Julian Rimoli shared a compelling perspective on the future of science education in early November, delivering one of the keynote addresses at Project Lead the Way's (PLTW) Summit

Aerospace engineering professor Julian Rimoli shared a compelling perspective on the future of science education in early November, delivering one of the keynote addresses at Project Lead the Way's(PLTW)  Summit, held in Indianapolis, Indiana.

"I believe that top-level education is not just the product of great universities like Georgia Tech, but the result of a continuum of educational excellence that begins at the K-12 level," he told the standing-room only crowd.

"For Georgia Tech to continue its legacy as the educator of tomorrow's innovators, we must aggressively connect with the nascent brilliance that is coming up through our K-12 educational system. Partnering with Project Lead the Way -- arguably the nation's leading provider of science, technology, engineering, and math programs - makes huge sense."

Rimoli, who holds the Goizueta Foundation Junior Faculty professorship, was one of several notable education and business experts to address the Summit, which brought together nearly 1,500 leaders from government, industry, academia and the non-profit sectors to review strategies for encouraging success in STEM disciplines.

Also speaking at the four-day conference were Dr. William Bennett, former U.S. Secretary of Education, Jeff Charbonneau, the 2013 National Teacher of the Year, and Steve Forbes, chairman and editor-in-chief of Forbes Media.

In his PLTW address, entitled "Advanced Simulations and Mobile Gaming in the Classroom," Rimoli took particular inspiration from Bennett's charge, given the first day of the four-day conference: "Ability is predicted by interest. Get them interested."

"For me, this spoke directly to my own experience, growing up in a small town in Argentina," RImoli said. "What did I want to do with computers? Play games, of course."

One problem: there were no computer stores to buy the games.
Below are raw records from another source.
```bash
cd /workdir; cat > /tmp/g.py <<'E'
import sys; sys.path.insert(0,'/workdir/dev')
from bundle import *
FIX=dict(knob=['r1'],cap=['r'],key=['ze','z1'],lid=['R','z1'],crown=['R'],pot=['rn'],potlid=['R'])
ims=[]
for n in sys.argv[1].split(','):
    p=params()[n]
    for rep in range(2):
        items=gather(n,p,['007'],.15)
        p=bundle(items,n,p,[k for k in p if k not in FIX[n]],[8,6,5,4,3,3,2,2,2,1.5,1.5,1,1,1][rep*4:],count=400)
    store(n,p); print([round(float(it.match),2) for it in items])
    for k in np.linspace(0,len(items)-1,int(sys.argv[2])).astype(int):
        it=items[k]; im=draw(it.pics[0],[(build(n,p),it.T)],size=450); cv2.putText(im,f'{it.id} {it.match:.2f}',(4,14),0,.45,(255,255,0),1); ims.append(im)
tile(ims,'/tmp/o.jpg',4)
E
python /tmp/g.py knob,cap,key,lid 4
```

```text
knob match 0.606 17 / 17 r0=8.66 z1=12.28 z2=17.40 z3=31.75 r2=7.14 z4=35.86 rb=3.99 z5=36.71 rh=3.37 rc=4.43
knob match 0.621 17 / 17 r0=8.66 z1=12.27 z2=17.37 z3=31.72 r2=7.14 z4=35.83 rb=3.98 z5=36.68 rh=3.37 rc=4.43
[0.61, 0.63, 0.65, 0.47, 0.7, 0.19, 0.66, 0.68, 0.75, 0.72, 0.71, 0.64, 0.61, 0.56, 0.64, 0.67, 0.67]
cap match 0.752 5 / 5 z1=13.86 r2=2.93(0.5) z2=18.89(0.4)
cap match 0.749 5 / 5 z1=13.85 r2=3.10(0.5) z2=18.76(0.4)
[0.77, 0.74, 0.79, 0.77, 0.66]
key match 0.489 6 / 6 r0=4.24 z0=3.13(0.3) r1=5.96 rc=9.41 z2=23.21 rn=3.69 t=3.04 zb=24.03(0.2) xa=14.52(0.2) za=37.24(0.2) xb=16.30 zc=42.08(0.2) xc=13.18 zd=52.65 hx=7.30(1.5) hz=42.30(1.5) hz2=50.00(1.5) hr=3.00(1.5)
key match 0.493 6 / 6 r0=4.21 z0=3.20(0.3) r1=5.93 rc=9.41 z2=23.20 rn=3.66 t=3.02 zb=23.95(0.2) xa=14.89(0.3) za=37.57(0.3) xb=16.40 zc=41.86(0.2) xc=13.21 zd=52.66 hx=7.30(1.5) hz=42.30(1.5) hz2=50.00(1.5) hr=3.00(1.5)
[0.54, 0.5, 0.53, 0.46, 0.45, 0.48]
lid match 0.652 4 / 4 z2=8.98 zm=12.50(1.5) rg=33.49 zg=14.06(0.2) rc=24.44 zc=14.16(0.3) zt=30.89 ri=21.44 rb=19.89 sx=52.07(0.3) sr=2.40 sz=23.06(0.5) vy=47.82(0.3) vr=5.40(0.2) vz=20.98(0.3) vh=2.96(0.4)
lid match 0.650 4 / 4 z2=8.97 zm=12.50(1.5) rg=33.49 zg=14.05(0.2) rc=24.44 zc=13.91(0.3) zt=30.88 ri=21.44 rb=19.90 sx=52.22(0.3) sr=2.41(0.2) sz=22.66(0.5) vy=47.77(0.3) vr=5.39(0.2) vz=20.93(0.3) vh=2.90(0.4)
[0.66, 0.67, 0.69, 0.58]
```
"So I tracked down a magazine that had computer codes for games, written in BASIC, and I went to work. That's what an interest will make you do," he continued.

 

"By typing the games and debugging them -- there were always typos on those codes-- I learned to program the computer and later started making my own games."

Those games developed into a love of programming, math, and, in high school, physics and engineering. 

"I started developing physics-based games -- pseudo 'Angry Birds' -- and in college, I used simulation-based programs to understand concepts that I was struggling with. Through this process, I discovered the field of computational physics, which led me to pursue a PhD that focused on computational mechanics."

"The bottom line? Computer gaming was probably the single most important driver in my becoming an aerospace engineering professor. It was an interest that kept rewarding me with more curiosity for the things I didn't yet know."

 

Project Lead The Way (PLTW) is a non-profit that provides K-12 STEM programs to more than 6,500 elementary, middle and high schools across the U.S. The group's curriculum is based on an activity/project/problem-based model that Rimoli praised.

"I have seen, myself, how activity-based learning engages students more deeply in the underlying principles of engineering," he said.

"It helps them form a more intuitive grasp of the material." Rimoli's comments are based, in part, on his experience with Truss Me! a game application he developed last year to teach engineering students the basics of truss behavior. Originally intended as a novel addition to his own classroom teaching, the game as quickly adopted by K-12 teachers, university educators, and gamers when it was released on iTunes.

In May, the prestigious ETH Zurich formally adopted the educational app into its engineering curriculum.